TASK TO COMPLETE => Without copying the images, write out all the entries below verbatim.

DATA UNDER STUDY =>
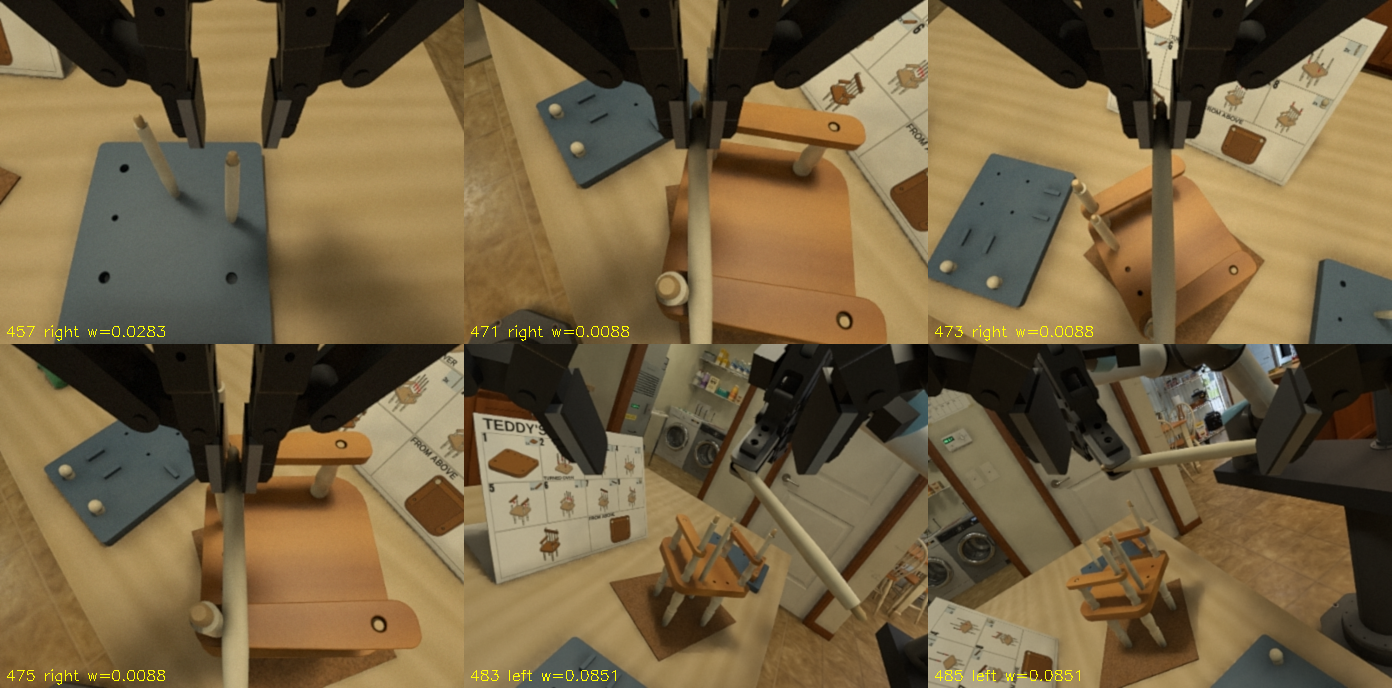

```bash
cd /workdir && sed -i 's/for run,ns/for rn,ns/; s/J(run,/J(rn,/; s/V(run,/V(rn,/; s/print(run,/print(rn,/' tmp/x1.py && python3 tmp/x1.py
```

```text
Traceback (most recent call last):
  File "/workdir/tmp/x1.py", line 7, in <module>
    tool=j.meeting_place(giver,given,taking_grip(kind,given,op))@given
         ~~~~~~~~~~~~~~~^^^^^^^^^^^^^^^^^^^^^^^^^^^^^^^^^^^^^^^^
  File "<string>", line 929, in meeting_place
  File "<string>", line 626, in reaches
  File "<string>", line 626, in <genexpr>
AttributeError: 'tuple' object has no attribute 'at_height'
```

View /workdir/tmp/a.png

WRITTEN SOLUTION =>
```bash
cd /workdir && sed -i 's/for run,ns/for rn,ns/; s/J(run,/J(rn,/; s/V(run,/V(rn,/; s/print(run,/print(rn,/' tmp/x1.py && python3 tmp/x1.py
```

```text
Traceback (most recent call last):
  File "/workdir/tmp/x1.py", line 7, in <module>
    tool=j.meeting_place(giver,given,taking_grip(kind,given,op))@given
         ~~~~~~~~~~~~~~~^^^^^^^^^^^^^^^^^^^^^^^^^^^^^^^^^^^^^^^^
  File "<string>", line 929, in meeting_place
  File "<string>", line 626, in reaches
  File "<string>", line 626, in <genexpr>
AttributeError: 'tuple' object has no attribute 'at_height'
```

View /workdir/tmp/a.png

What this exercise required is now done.